Look at all the bad press they've gotten over the investigation into my emails, and meanwhile I was featured nationally as a Mover and a Shaker.
Then, they try to shut down La Gaceta and get bad press for it, and you end up on a tv program.
They just don't get it. When you try to shut people up, you hurt yourself. They would do well to just let people talk. Instead, they try to throw their weight around and get burned for it. Why don't they understand this or have any PR sense?
Lee's Answer:
They are not smart people. Brains do count. Their obtuse behavior reinforces my belief that academic weaklings flock to administration.
Look at the quality of the inhabitants of the $120,000 lobbyist job and the head of Professional Standards. Those jobs could have attracted stellar candidates if a real nation-wide search had taken place.

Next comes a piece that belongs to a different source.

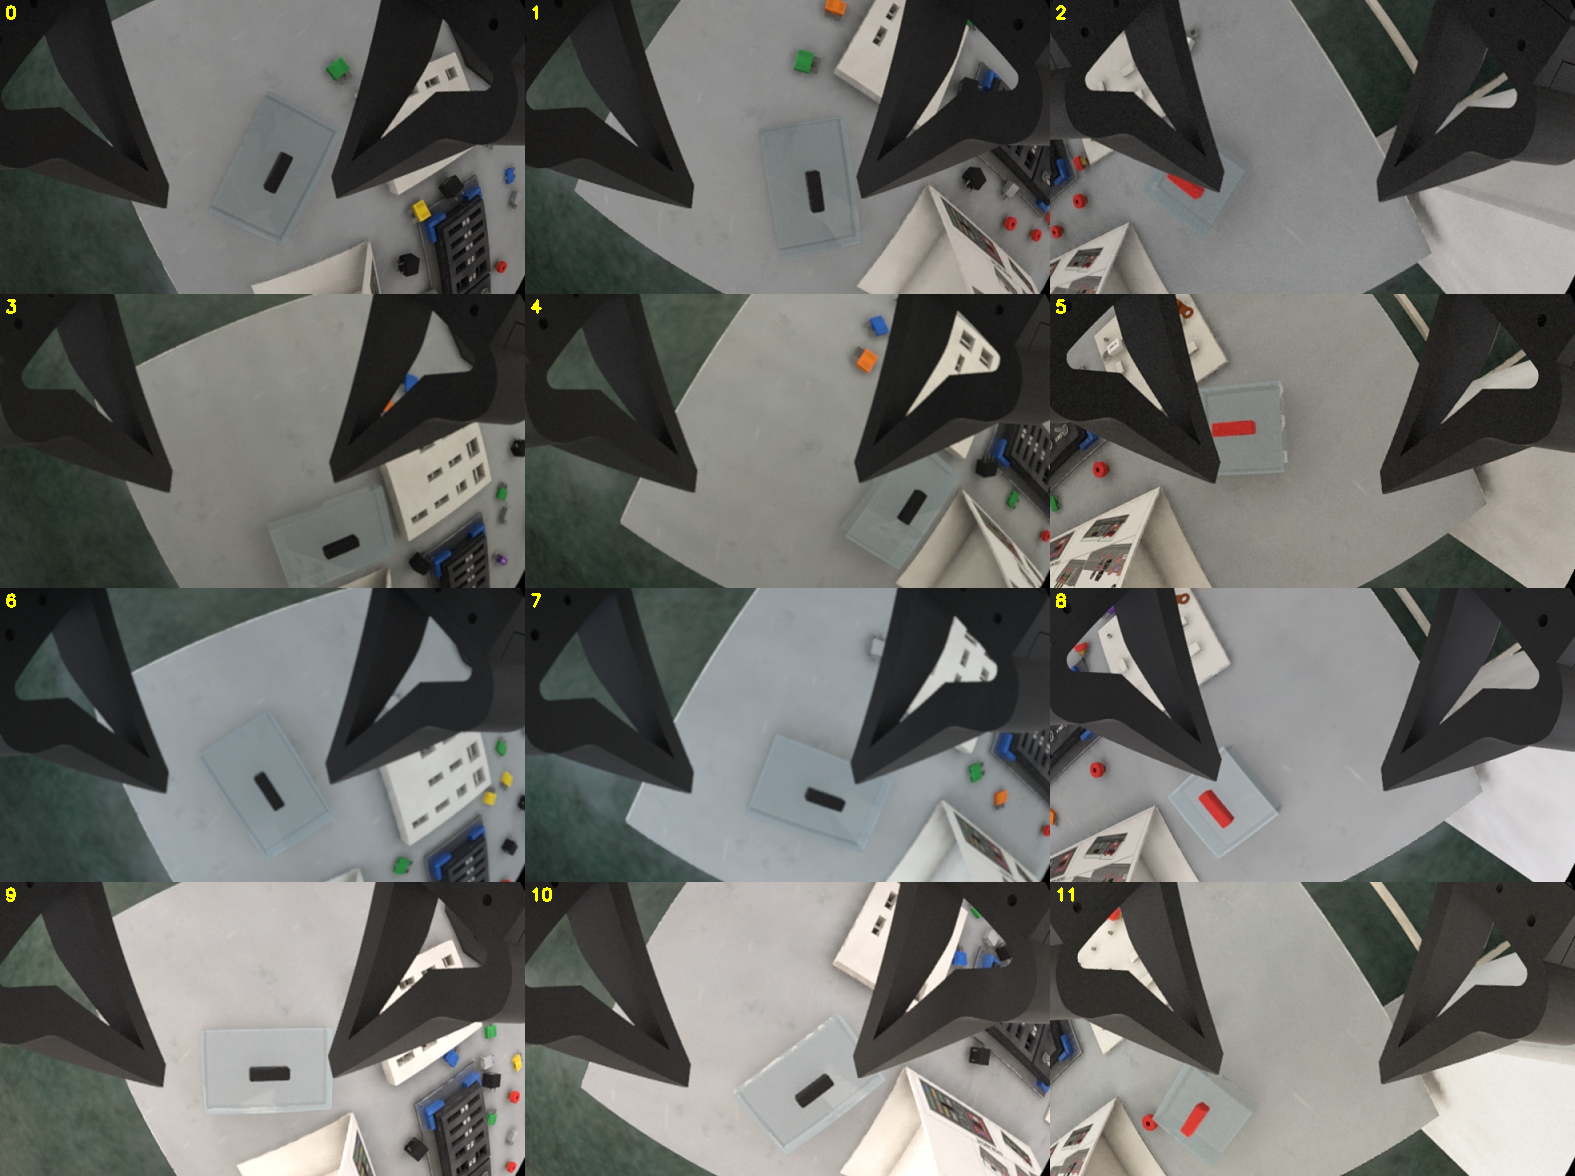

But the administration hoarded the positions for its grubby little buddy-system jobs program with the School Board's inattentive complicity. So these important, highly paid jobs went to worse than mediocre inside candidates Milito and Kipley, the first a kindergarten teacher with the sponsorship of a top administrator; the second a home ec teacher inserted into a top job to solve an administration problem with no advertising at all of the job in violation of Title VII of the 1964 Civil Rights Act.
To demonstrate Milito's level of diplomatic sophistication, she groaned loudly at Tiger Bay when I rose to ask a question. This is the conduct of a $120,000 lobbyist. Hers is the behavior of a parochial kindergarten teacher misplaced into an upper-tier job. But since all ROSSAC cowed minions adhere to such sophmoric behavior, they see it as condign for the school lobbyist to groan in public to display her aversion to free speech.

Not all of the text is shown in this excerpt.